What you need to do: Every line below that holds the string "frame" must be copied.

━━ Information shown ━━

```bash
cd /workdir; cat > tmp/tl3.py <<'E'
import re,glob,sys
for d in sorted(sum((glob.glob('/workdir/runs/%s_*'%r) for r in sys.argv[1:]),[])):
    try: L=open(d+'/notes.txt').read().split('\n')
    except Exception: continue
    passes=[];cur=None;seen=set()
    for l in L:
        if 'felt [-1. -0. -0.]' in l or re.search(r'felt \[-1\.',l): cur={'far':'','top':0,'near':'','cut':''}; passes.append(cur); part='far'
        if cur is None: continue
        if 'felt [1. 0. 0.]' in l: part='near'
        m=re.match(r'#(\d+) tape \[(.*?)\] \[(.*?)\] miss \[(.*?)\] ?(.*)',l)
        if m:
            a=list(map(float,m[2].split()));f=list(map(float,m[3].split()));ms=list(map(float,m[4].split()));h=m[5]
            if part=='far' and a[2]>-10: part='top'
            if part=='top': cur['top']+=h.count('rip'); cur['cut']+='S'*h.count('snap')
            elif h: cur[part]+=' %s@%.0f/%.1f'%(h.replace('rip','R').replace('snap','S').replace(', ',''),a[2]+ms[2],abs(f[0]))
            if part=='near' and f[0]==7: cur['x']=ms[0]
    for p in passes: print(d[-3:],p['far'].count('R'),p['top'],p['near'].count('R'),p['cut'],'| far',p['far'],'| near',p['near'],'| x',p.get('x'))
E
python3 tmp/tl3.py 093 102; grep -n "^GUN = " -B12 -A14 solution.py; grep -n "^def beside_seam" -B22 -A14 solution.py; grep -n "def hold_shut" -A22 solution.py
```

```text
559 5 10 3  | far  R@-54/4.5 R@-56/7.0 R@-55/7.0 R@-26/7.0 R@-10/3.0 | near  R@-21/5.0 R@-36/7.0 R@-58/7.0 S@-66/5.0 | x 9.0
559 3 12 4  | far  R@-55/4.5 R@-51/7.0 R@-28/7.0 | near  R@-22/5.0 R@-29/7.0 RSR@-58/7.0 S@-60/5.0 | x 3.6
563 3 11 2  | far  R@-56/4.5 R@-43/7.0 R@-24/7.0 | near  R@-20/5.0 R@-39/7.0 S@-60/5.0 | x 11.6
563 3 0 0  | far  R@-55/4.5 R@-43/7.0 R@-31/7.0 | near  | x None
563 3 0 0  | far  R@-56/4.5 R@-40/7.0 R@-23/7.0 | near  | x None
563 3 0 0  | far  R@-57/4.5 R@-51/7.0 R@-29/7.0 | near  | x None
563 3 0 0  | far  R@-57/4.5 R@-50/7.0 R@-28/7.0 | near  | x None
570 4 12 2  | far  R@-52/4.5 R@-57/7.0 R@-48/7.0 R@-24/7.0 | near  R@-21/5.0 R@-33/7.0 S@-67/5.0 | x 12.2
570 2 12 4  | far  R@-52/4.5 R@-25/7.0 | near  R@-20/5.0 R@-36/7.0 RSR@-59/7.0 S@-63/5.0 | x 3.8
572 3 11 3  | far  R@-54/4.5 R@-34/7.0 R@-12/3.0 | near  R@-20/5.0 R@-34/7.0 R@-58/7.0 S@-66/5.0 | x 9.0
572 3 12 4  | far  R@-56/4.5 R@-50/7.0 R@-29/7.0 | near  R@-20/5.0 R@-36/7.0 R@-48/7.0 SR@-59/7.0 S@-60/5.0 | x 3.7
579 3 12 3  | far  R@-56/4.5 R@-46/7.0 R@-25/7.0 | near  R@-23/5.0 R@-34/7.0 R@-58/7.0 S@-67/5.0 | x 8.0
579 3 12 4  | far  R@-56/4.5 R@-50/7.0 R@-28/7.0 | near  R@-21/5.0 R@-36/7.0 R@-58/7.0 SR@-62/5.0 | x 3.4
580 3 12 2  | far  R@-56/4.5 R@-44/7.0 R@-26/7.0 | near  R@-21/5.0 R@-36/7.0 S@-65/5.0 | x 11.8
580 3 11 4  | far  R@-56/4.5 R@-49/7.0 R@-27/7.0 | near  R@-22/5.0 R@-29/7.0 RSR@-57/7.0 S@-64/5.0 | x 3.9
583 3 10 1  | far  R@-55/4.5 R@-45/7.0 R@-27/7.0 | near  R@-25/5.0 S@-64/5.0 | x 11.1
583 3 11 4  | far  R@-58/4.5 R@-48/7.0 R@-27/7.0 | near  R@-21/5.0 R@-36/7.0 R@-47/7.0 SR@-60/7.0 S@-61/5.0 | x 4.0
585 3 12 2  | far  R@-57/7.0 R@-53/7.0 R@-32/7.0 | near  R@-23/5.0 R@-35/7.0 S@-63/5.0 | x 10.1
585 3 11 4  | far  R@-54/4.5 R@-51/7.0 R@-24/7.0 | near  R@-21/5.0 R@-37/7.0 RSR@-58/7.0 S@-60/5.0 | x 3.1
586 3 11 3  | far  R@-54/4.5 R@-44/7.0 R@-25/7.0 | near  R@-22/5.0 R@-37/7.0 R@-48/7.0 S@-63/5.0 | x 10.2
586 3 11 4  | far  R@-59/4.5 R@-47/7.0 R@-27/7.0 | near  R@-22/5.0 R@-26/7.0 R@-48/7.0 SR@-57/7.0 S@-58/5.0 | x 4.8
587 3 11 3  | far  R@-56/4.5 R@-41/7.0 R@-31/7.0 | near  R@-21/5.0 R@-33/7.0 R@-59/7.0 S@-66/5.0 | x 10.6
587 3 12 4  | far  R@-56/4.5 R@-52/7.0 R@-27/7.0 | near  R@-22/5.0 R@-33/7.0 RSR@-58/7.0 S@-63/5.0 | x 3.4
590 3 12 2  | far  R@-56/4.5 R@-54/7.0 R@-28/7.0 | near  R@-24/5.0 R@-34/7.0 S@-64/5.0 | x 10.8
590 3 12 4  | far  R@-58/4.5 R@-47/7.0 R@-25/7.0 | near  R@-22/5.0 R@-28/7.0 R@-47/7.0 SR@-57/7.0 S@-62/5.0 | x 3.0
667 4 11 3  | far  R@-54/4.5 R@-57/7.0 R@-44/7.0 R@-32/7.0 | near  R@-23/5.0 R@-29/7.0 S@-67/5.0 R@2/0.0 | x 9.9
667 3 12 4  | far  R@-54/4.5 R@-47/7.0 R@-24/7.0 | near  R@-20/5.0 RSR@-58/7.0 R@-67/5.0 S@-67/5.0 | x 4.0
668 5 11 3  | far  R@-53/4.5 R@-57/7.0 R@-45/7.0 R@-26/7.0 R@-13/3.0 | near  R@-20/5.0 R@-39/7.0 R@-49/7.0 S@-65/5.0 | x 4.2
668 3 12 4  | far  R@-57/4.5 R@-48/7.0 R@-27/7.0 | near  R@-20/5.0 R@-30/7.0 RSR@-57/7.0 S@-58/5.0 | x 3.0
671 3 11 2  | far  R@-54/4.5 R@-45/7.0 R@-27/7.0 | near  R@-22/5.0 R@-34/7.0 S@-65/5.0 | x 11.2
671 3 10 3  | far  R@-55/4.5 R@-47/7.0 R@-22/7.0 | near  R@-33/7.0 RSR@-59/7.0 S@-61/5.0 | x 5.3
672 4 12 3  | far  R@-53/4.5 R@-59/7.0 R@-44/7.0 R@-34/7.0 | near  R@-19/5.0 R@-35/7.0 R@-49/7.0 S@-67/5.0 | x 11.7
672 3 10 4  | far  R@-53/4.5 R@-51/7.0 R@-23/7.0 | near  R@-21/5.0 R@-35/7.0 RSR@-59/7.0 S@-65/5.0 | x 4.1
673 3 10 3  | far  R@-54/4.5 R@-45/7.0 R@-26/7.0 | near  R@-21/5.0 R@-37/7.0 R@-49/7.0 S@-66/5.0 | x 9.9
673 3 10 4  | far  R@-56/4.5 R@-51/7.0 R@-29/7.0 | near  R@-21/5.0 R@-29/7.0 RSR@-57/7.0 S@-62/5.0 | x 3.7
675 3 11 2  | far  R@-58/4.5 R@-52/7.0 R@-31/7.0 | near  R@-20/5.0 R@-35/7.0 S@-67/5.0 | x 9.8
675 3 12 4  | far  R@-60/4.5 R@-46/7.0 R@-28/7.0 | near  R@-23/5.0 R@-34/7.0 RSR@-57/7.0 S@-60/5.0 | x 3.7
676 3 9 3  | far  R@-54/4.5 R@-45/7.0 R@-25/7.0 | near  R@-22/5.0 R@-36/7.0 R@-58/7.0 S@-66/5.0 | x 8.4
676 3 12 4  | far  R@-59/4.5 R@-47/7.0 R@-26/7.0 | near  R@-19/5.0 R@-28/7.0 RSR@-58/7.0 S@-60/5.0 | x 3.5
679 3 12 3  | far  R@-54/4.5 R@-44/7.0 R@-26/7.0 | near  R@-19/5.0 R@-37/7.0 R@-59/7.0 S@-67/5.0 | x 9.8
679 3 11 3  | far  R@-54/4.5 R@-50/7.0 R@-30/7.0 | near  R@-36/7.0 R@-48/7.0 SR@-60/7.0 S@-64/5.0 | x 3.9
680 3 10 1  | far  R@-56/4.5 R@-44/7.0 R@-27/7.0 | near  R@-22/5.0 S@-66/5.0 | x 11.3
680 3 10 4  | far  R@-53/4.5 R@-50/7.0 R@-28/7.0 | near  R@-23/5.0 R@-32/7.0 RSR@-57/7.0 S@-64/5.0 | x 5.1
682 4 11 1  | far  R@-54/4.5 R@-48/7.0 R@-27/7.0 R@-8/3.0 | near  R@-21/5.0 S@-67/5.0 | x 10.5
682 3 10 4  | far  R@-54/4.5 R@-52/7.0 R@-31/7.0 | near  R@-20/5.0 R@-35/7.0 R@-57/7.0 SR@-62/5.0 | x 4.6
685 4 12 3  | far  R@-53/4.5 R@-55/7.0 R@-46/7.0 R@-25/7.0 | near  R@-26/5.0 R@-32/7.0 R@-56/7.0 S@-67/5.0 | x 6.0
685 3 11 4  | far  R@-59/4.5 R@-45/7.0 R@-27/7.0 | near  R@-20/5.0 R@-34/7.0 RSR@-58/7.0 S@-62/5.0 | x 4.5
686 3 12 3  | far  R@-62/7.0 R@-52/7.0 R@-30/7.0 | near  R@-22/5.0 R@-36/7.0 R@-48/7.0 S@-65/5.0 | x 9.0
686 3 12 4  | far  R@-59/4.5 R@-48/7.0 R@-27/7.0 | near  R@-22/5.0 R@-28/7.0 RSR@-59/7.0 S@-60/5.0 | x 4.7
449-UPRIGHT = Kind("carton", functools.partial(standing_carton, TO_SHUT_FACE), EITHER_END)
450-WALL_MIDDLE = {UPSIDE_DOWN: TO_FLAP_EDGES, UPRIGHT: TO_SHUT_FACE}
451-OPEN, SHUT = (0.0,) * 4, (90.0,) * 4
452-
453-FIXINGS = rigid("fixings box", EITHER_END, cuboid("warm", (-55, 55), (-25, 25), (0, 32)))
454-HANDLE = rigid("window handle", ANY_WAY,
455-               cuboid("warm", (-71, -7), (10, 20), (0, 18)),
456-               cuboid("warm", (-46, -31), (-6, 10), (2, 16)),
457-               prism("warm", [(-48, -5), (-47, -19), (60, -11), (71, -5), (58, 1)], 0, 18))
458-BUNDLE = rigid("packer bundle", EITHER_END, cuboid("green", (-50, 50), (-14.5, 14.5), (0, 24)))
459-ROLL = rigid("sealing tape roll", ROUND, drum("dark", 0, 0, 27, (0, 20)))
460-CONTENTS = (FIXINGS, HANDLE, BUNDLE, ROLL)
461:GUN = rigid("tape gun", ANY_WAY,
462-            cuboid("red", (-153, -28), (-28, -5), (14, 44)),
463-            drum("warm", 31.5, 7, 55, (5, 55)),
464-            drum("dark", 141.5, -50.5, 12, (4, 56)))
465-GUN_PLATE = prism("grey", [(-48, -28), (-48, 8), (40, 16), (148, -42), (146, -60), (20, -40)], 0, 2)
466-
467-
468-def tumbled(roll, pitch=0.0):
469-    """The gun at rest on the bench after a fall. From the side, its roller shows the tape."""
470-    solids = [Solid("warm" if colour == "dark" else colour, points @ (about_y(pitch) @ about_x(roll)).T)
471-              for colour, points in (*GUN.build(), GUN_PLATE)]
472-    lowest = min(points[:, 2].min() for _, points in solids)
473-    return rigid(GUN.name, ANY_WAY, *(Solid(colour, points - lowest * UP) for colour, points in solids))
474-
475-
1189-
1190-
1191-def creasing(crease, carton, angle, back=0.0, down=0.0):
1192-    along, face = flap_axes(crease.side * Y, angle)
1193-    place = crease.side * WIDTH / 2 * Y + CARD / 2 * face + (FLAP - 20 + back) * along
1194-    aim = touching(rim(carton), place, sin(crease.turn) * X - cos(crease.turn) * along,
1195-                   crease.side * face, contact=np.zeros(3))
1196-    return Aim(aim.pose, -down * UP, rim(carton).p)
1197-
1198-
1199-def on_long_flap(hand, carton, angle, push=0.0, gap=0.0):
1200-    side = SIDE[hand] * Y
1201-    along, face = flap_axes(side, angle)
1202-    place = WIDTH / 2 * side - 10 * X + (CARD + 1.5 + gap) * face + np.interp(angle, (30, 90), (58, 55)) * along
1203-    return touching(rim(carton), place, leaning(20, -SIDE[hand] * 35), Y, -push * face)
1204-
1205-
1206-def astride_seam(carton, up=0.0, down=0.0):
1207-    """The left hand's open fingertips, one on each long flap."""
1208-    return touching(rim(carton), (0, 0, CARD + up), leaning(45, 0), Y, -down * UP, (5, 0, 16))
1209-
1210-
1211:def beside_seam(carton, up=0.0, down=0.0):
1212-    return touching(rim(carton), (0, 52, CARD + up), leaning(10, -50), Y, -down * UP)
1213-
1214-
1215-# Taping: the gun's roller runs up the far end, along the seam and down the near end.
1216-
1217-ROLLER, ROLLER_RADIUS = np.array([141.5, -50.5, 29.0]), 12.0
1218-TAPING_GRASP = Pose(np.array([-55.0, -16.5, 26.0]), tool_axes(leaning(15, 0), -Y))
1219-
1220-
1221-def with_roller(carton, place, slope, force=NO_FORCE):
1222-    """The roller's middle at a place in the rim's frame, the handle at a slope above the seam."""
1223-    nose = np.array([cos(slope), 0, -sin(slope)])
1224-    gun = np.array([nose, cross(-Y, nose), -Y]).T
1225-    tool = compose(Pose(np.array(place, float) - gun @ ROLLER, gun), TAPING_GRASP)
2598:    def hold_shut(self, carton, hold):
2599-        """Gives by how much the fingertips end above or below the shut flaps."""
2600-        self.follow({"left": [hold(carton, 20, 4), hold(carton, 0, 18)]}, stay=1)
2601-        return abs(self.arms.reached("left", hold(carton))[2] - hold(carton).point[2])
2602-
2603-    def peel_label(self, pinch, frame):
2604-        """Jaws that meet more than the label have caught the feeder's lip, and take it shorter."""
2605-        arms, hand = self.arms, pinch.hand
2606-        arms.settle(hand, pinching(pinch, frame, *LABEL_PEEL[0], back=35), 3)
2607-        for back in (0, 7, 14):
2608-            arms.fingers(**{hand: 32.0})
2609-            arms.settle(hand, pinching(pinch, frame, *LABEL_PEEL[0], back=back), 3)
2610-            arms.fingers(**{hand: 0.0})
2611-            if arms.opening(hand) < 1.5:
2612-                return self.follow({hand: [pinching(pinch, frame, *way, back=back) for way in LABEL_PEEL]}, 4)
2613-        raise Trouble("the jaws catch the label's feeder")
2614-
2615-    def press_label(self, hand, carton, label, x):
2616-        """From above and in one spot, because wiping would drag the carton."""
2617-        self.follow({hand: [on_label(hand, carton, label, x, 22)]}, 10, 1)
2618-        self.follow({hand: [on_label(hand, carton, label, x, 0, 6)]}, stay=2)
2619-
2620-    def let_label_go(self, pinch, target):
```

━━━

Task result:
1222-    """The roller's middle at a place in the rim's frame, the handle at a slope above the seam."""
2603-    def peel_label(self, pinch, frame):
2606-        arms.settle(hand, pinching(pinch, frame, *LABEL_PEEL[0], back=35), 3)
2609-            arms.settle(hand, pinching(pinch, frame, *LABEL_PEEL[0], back=back), 3)
2612-                return self.follow({hand: [pinching(pinch, frame, *way, back=back) for way in LABEL_PEEL]}, 4)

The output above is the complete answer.